Time after time, former members of the Weigh Down criticize Shamblin, questioning her morals or implied lack thereof. She’s accused of marrying her second husband, Joe Lara, simply because he was attractive and she had enough money to fuel his country music ambitions. She’s repeatedly accused of using Lara as a sort of sales tactic for her weight-loss program. Also, on the marriage front, Shamblin is repeatedly denounced for her own criticisms of divorce, something she herself did yet rarely acknowledged. That particular hypocritical thorn appears again and again. Then there’s the way Gwen Shamblin died. In March of this year, Shamblin and six leaders from the Church of Christ, including her husband, died when their private jet crashed into Percy Priest Lake in Tenn. Any one of those details is odd, and if this were any other docuseries, they would warrant their own episode or their own chapter. Yet when it comes to this alleged cult leader, these gasp-inducing details are background noise for the true horrors she orchestrated.

After hearing from its victims, it’s difficult to think of the Weigh Down program as anything other than predatory. The Christian diet program taught its followers that food was just another source of potential sin. This idea came from Shamblin, who claimed to be a prophet from God. Based on her teachings, believers who struggled with their weight were actually choosing food and earthly pleasures over their commitment to God. By this logic, the only way to better your relationship with the Lord was to be thin. And wouldn’t you know, Shamblin offered a great weight loss program for all of those Remnant Fellowship Church. members looking to lose a few pounds.

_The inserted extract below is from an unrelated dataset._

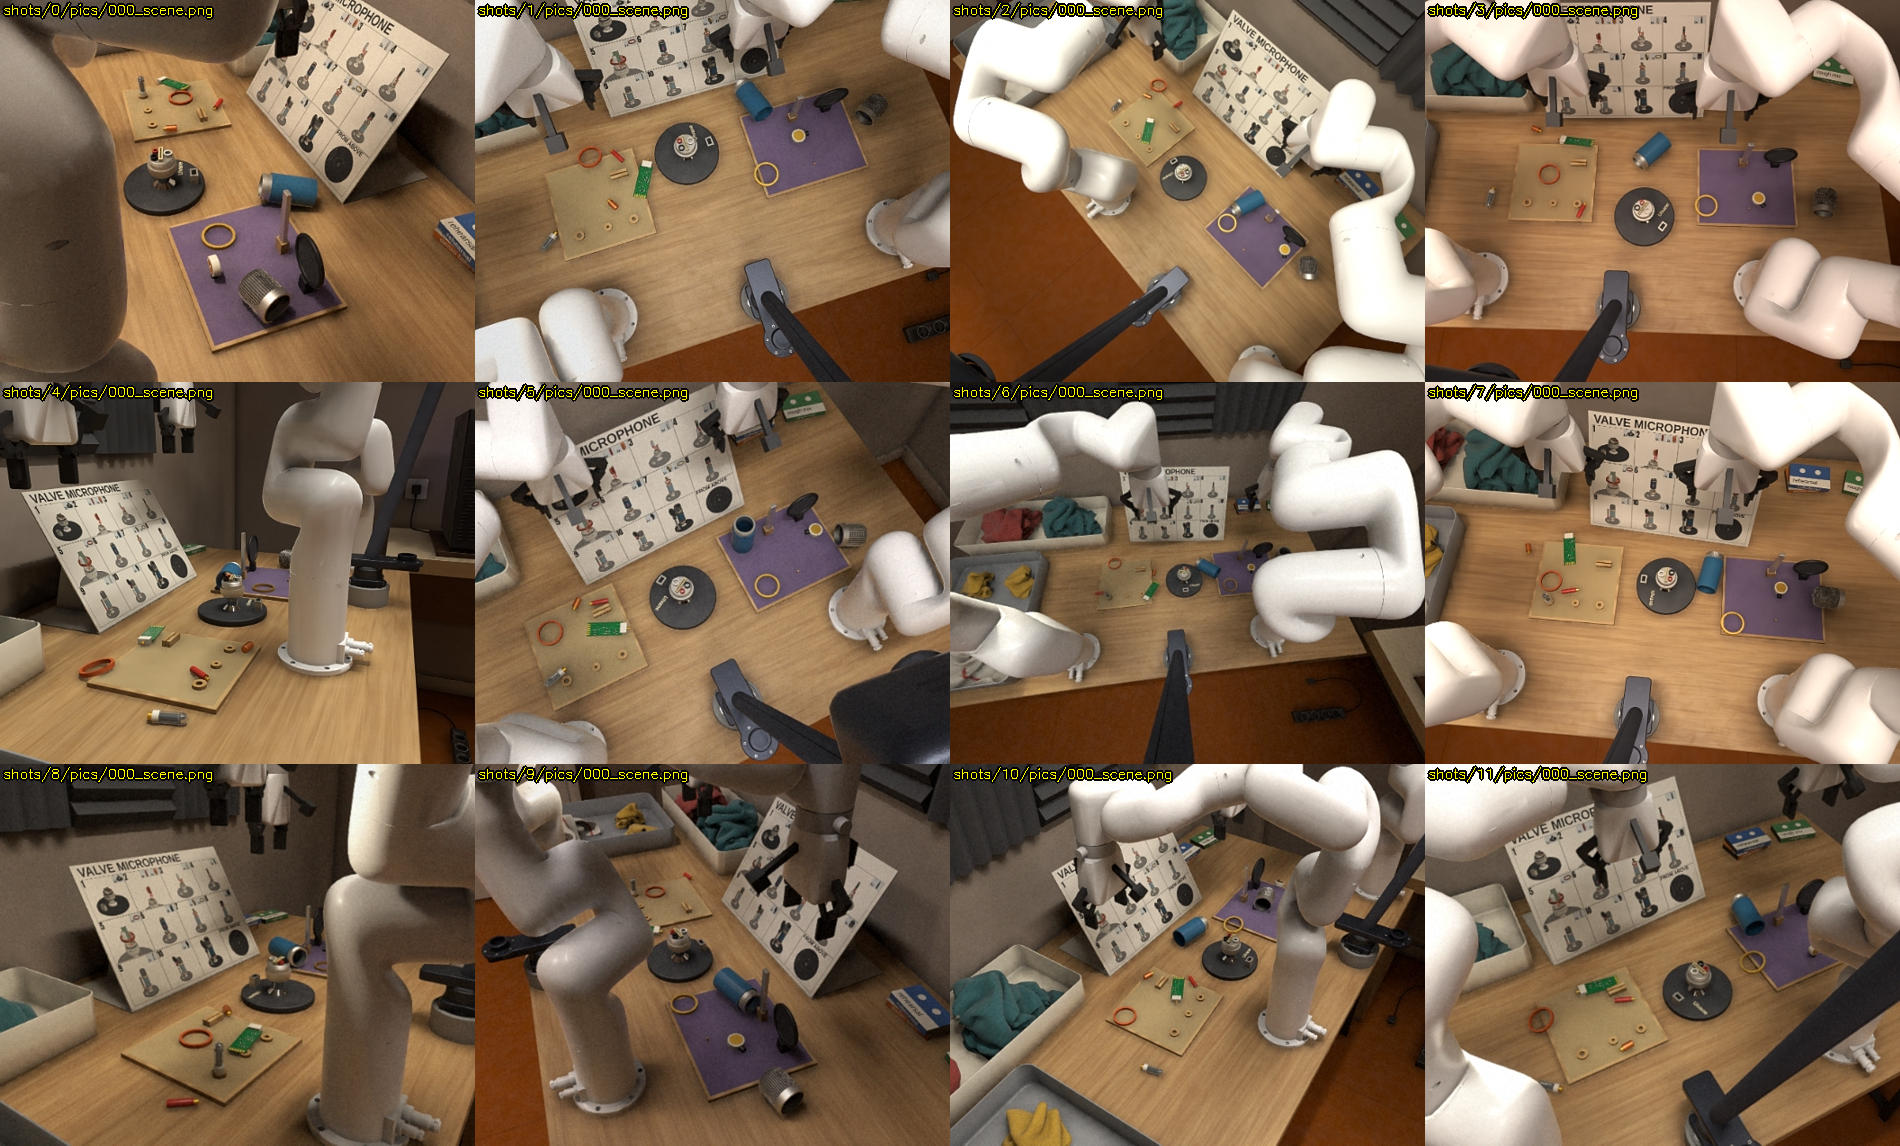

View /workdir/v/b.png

There aren’t many topics that are as triggering for the average American as religion and weight. By connecting them, the Weigh Down Workshop pitted two forms of guilt about unrealistic expectations against each other, creating an ouroboros of self-hatred for these women. But this program’s nefarious trap didn’t stop there. As many interviewed former members attest, Shamblin also emphasized that a woman’s place in the household was to be subservient to her husband. This belief was preached to its absolute extremes. One member was hospitalized while trying to keep up with the demands of this program. When she finally reached out to her husband to pick her up, he refused on the advice of the Remnant Fellowship Church leaders. His reasoning? Because her hospitalization was self-inflicted, he claimed that she wasn’t being respectful to him as a wife.

The Way Down is filled with stories like these. All of them are sickening in how relentlessly exploitative they are. Repeatedly, these women’s faith in God and love of their husbands and families were used against them all in the interest of making a quick buck. It’s a deeply upsetting saga of greed, corruption, and fear. At least that’s the case if you can look past this con’s founder and judge her based on her moral crimes.

The first three episodes of The Way Down are available now, September 30, on HBO Max. The final two episodes are set to premiere in early 2022.